Hib Erreger (Haemophilus influenzae Typ b)

Die Auslöser von Hib-Erkrankungen sind Bakterien mit dem Namen „Haemophilus influenzae", welche in sechs verschiedenen Kapseltypen (Serotyp a-f) vorkommen. Daneben gibt es auch Stämme ohne Kapsel.1
Für die meisten schweren (invasiven) Erkrankungen beim Menschen sind Haemophilus influenzae-Bakterien des Kapseltyps b verantwortlich.2 Man spricht deshalb vereinfacht von Hib-Erkrankungen. Andere Serotypen und unbekapselte Erreger verursachen meist nur leichtere Atemwegsinfektionen.

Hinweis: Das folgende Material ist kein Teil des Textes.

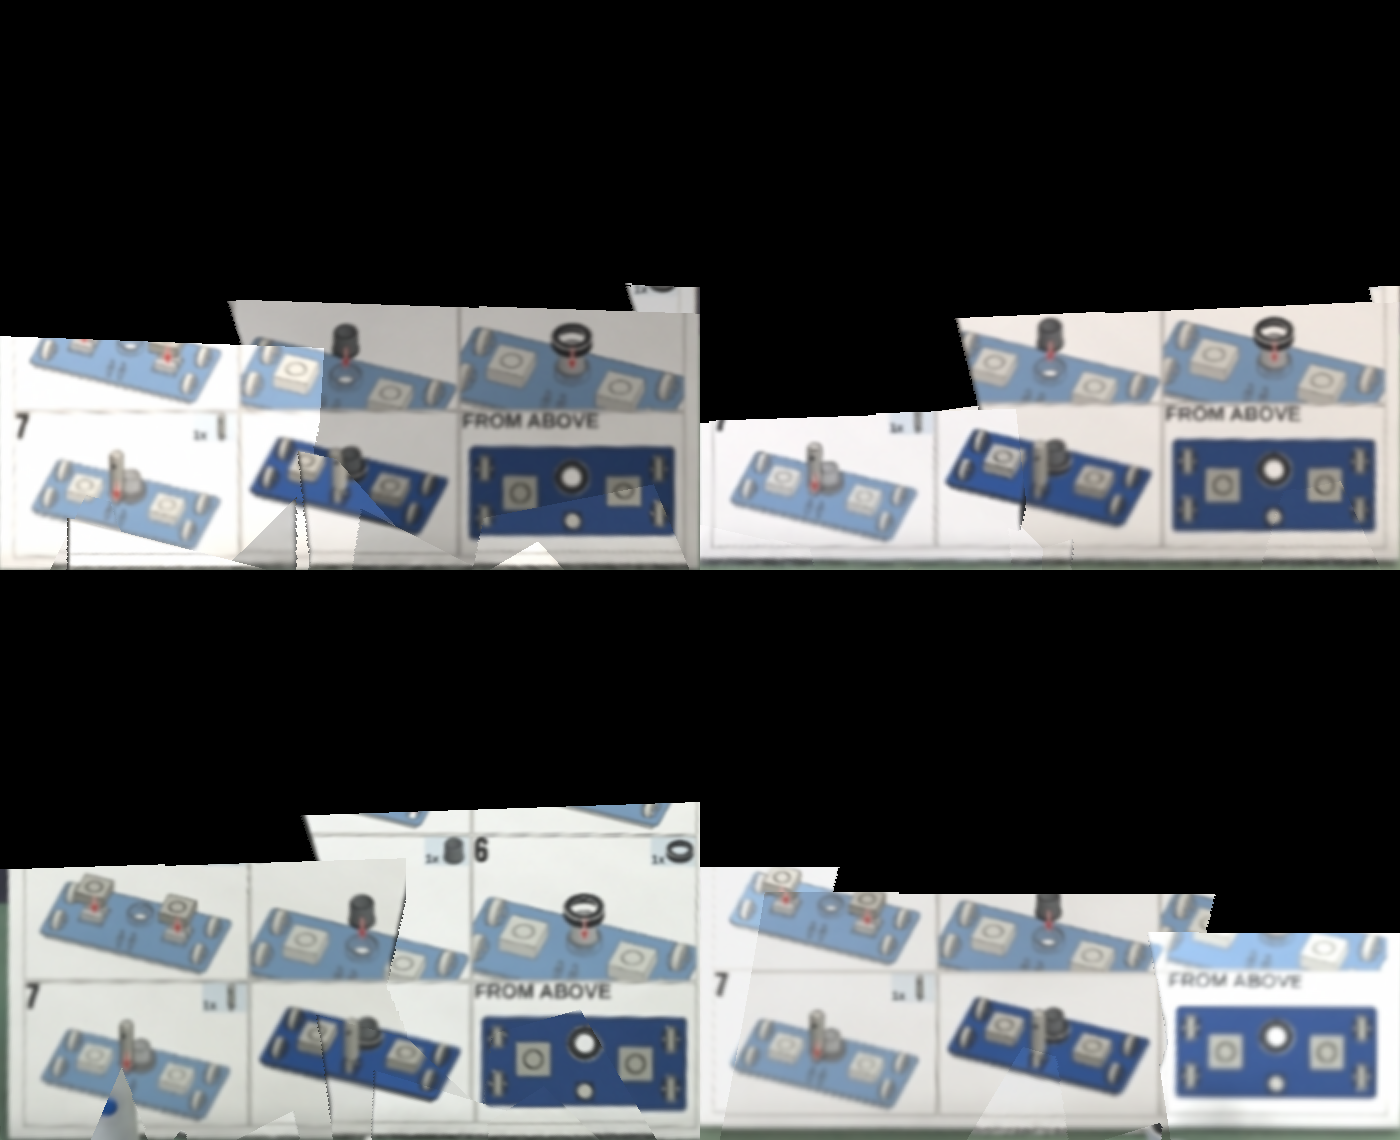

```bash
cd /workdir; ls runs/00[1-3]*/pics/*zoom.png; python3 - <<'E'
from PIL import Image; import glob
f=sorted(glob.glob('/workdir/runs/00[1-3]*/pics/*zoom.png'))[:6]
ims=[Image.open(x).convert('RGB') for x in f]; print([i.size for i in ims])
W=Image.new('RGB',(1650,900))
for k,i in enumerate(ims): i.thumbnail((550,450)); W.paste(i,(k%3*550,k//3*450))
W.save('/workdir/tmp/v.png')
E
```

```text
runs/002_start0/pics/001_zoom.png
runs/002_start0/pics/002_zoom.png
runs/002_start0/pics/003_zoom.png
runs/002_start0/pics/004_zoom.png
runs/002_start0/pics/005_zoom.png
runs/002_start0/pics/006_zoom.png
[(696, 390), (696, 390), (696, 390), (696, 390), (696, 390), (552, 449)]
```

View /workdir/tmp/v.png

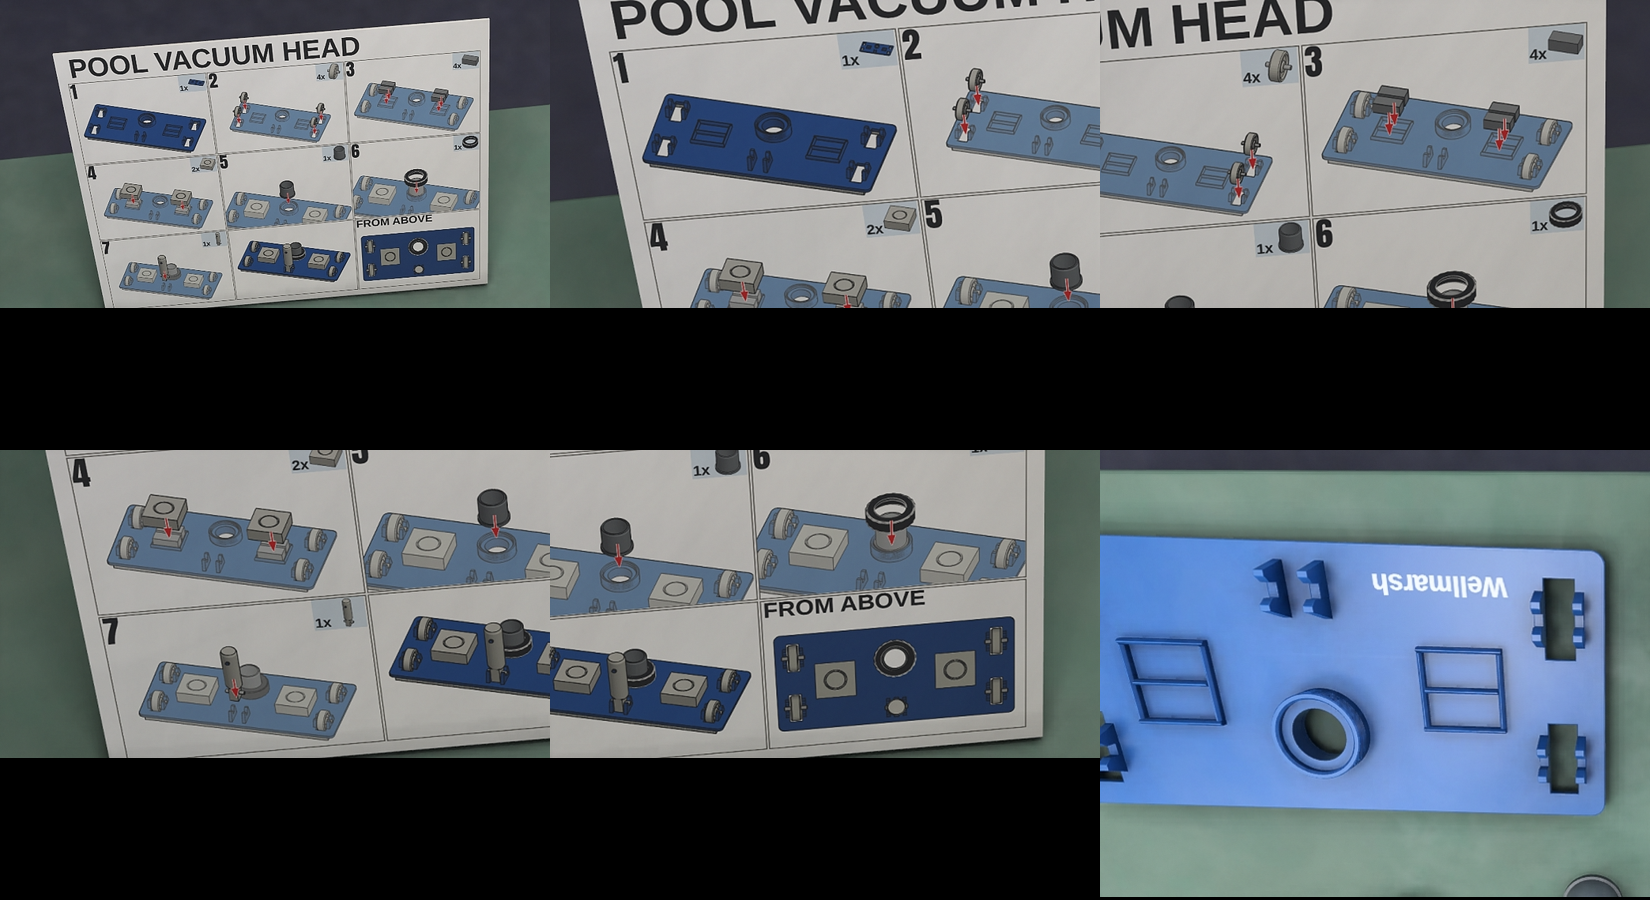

Haemophilus influenzae-Bakterien kommen weltweit vor. In Ländern ohne Impfprogramme kann man noch heute beobachten, dass die meisten schweren Erkrankungsfälle von Erregern des Serotyps b ausgelöst werden (Hib).1
Seit Einführung der Hib-Impfung Anfang der 1990er Jahre, sind Hib-Fälle in Deutschland stark zurückgegangen. Für Eltern von Babys und Kleinkindern gehört Hib deshalb mittlerweile zu den eher unbekannten Erkrankungen. Im Jahr 2008 wurden noch 152 Fälle an das Robert Koch-Institut gemeldet.1

Meist treten Hib-Erkrankungen bei Säuglingen und kleinen Kindern zwischen drei Monaten und fünf Jahren auf. Die Altersverteilung der schweren Hib-Infektionen hat sich jedoch gewandelt: In den Jahren 2001 bis 2008 wurden dem RKI insgesamt 713 Fälle übermittelt, von denen 32 % bei Patienten über 70 Jahren beobachtet wurden. 10 % der Fälle traten im ersten Lebensjahr auf.1

Hib-Bakterien siedeln im Nasen-Rachenraum des Menschen und können unterschiedliche Krankheitsbilder hervorrufen. Zu den schwersten gehören die Hirnhautentzündung, die Lungenentzündung, eine Entzündung des Kehldeckels und/oder eine Blutvergiftung. Hib-Erkrankungen können äußerst rasch fortschreiten. Die Sterblichkeit beträgt bei unbehandelten Patienten bis zu 80 %. Selbst bei einer frühzeitigen Therapie sterben noch fünf bis 10 % der Erkrankten.3


Die Entzündung des Kehldeckels stellt einen besonderen Notfall dar, da sich diese Erkrankung extrem schnell entwickelt und zu akuter Atemnot bis hin zum Tod führen kann. Die Sterblichkeit bei einer nicht umgehend behandelten Kehldeckelentzündung ist daher mit bis zu 25 % sehr hoch.3


Eine Hirnhautentzündung zeigt sich durch hohes Fieber, Berührungsempfindlichkeit, Erbrechen, Krämpfe und schrilles Schreien.2 Bei ungünstigem Verlauf führt sie zu Folgeschäden wie Sprachstörungen, Hörschäden und geistiger Behinderung.3Hib-Erreger können noch weitere Erkrankungen wie Entzündungen der Nasennebenhöhlen, der Ohren oder Gelenke auslösen.3

Zwar kann die Erkrankung durch die Gabe von Antibiotika behandelt werden. Trotzdem kann es gerade bei Kindern unter einem Jahr zu lebensgefährlichen Komplikationen kommen.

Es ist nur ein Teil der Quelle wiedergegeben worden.